The rugged North Sea, between Norway and the United Kingdom, once held some of the world’s most productive offshore petroleum fields. And across the region, oil rigs still tower above the ocean floor — their beams crisscrossing up from the watery depths like mechanical mountains.
But with productivity and oil prices in decline over recent years, hundreds of these structures are now set for removal. It’s a day that environmental groups have waited decades to see. Yet some scientists are concerned.
A growing number of studies show that these platforms support thriving ecosystems with important coral reef and fish communities.
But most of this research has focused on oil rig ecosystems off the coast of California and the Gulf of Mexico. Little scientific work has been done on the petroleum platform settlers in the North Sea.
“Some rigs seem to help sustain fish, not just by attracting them to the structure to feed on all the lovely critters that live on the rig, but to mate, spawn and act as nurseries,” says Lea-Anne Henry, a marine ecologist at the University of Edinburgh in Scotland. She and her colleagues wanted to know if these North Sea structures had the same benefits as those studied elsewhere.
To find out, they made a computer model of the region’s oil rigs and other human-built structures, like wind turbines. Then they released virtual larvae — like those that create coral reefs — and watched them spread. The team discovered that these networks of oil rigs can help threatened species migrate throughout the North Sea, moving from rig to rig and settling into new natural environments as well.
That kind of colonization could help species expand their geographic ranges even while climate change shrinks livable ocean habitat elsewhere. As a secondary benefit, it could also help prop up commercial North Sea fisheries.
“These results provide the first study showing that a system of anthropogenic structures can have international conservation significance by creating ecologically connected networks and by acting as stepping stones for cross-border interconnection to natural populations,” the authors write.
Their study makes a lot of sense to Milton Love, a fish biologist at the University of California, Santa Barbara, who wasn’t involved with the research. His own work off the coast of California has shown how reefs can help prop up overfished species.
“Really, the decision of what to do with platforms that are uneconomical to operate involves both science and philosophy,” Love says. “There is a growing body of research that demonstrates that at least some platforms probably increase the numbers of at least some marine species.” Nonetheless, he says, many people are uniformly opposed to the idea of leaving artificial structures in the ocean, regardless of these new pop-up ecosystems.
The findings come amid a controversy over the fate of oil platforms worldwide.
In the U.S., federal law requires companies to remove their platforms once they’re no longer productive. But there are some short-term exemptions. For example, California law allows oil companies to convert their derelict derricks into reefs by removing the top sections and leaving the deep-sea portion behind. This process removes the eye sore and any hazard to ships, but leaves behind the reef in a process commonly called Rig-to-Reef. However, few U.S. companies have gone this route so far, citing onerous regulations.
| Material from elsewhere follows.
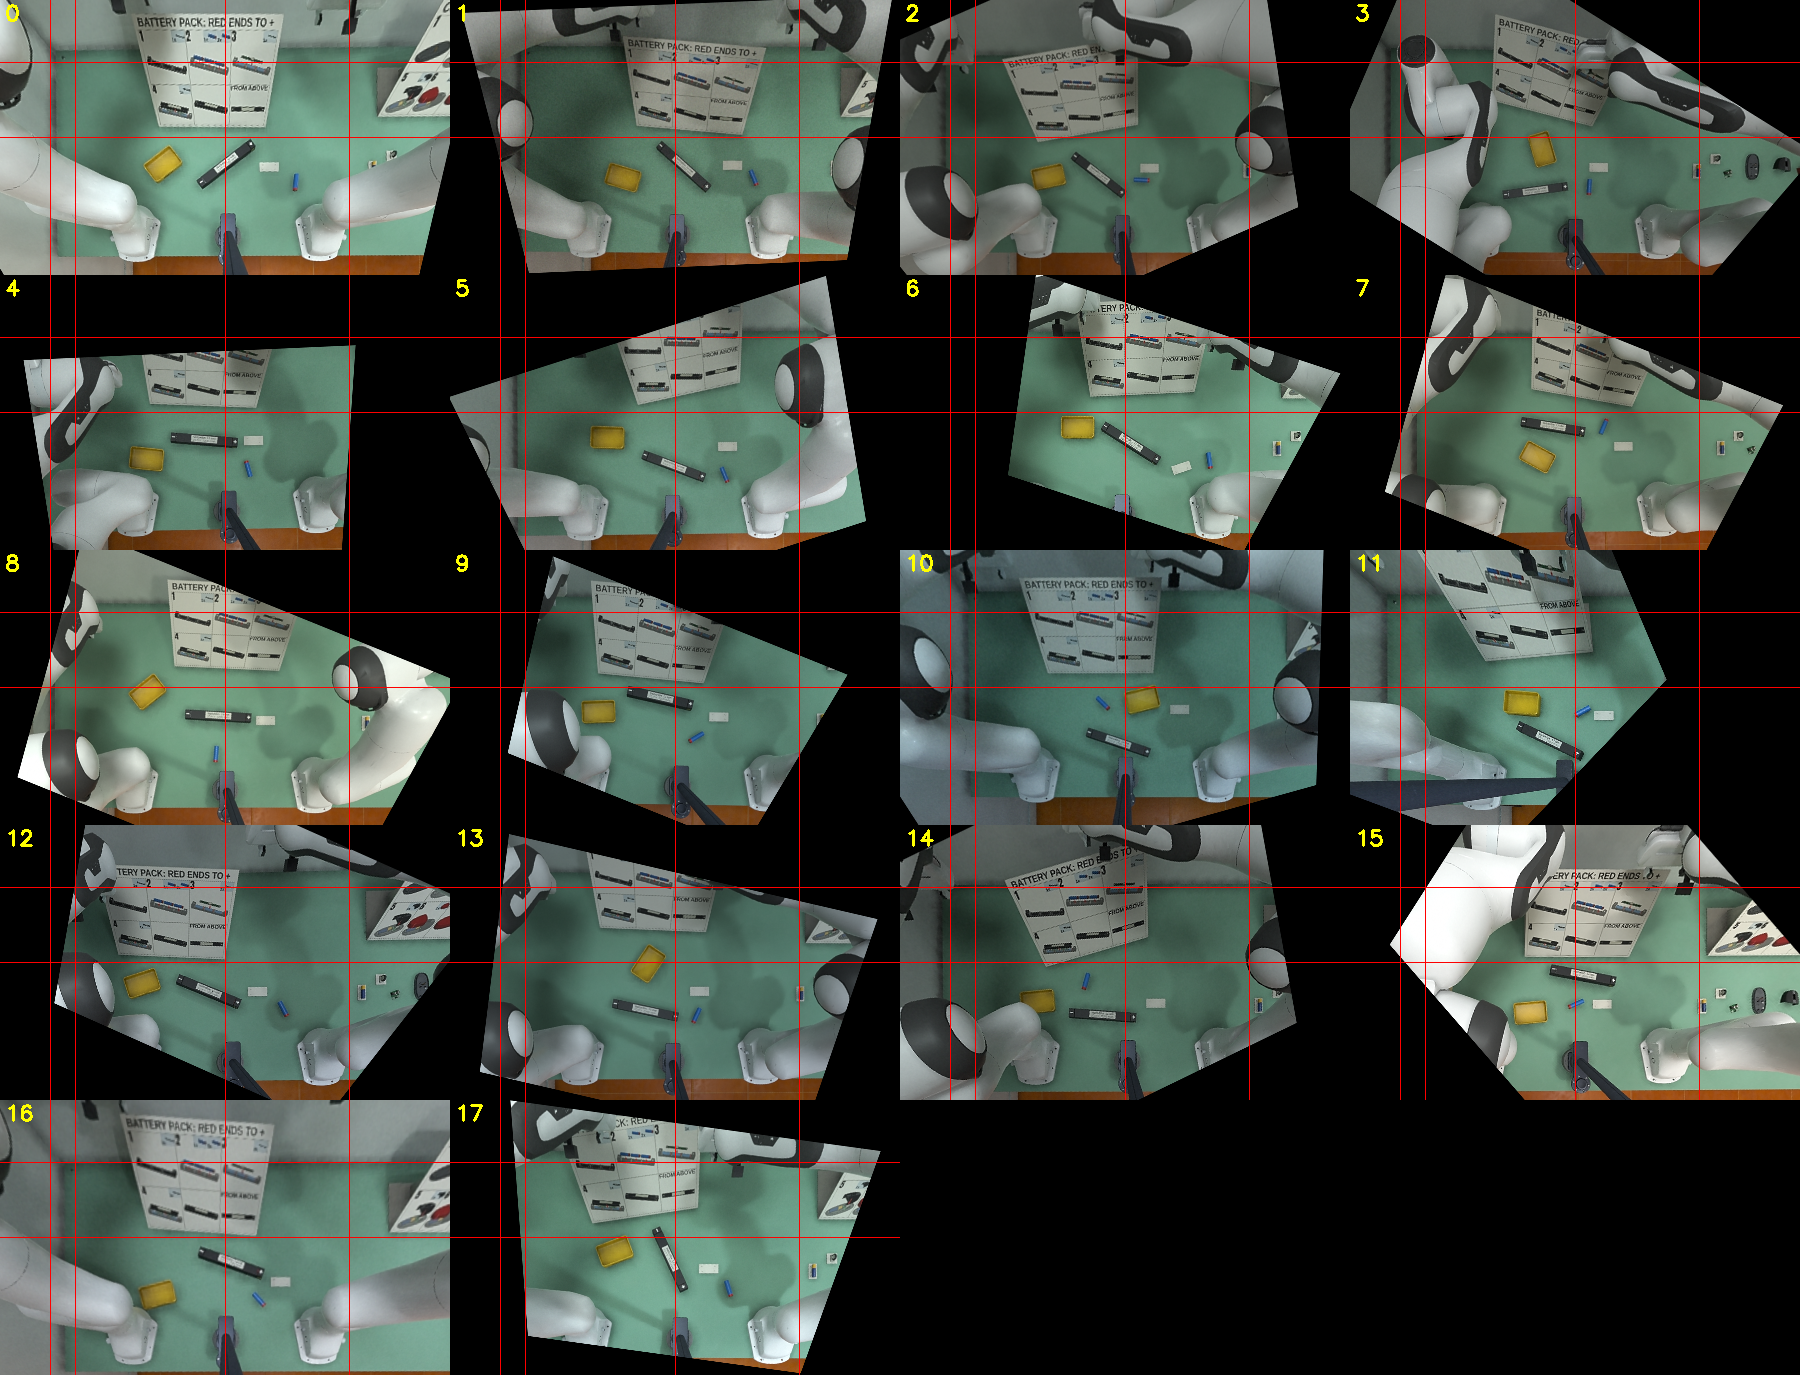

And Ed Chesney, an ecologist at the Louisiana University Marine Consortium who wasn’t involved in the study, says U.S. companies still can’t legally leave platforms in shallow waters, where officials worry about shipping hazards. That’s a problem because shallower waters, like the ones he studies along the Gulf Coast, are typically better for reefs anyway.
“In our area, the effects we’ve observed are overwhelmingly positive for fish and other biota,” Chesney says.
And in the North Sea, oil companies don’t have any option to convert rigs into permanent reefs. They’re governed by the so-called Oslo-Paris Agreement, which was developed after Shell Oil proposed dragging their rigs out to deeper waters and dumping them in the mid-1990s. The idea angered Green Peace and other ocean advocates, who shut the effort down by occupying the oil platforms.
Now, all rigs there have to be dismantled.
Henry says that, if her computer models are correct, that policy could be bad news at two rigs in particular. This pair of platforms support unique coral colonies downstream in Norwegian waters and act as “lifelines,” letting otherwise isolated populations breed with their far-off kin.
“We’re now on an aggressive coral-collecting campaign with the operators, their deep-sea dive teams and ROV crews to sample corals for genetic analysis so we can ground-truth what our simulations suggest,” Henry says.
However, wind turbines are only increasing in the world’s oceans, Chesney says. That could offer some opportunity for new artificial reefs to replace the old.
“We should still strive for a clean seabed,” Henry says. “But we also shouldn’t view a rig left in place as a bad thing necessarily. Our study shows that some rigs can maybe have conservation benefits to ecosystems.”
Their results were published August 16 in the journal Nature.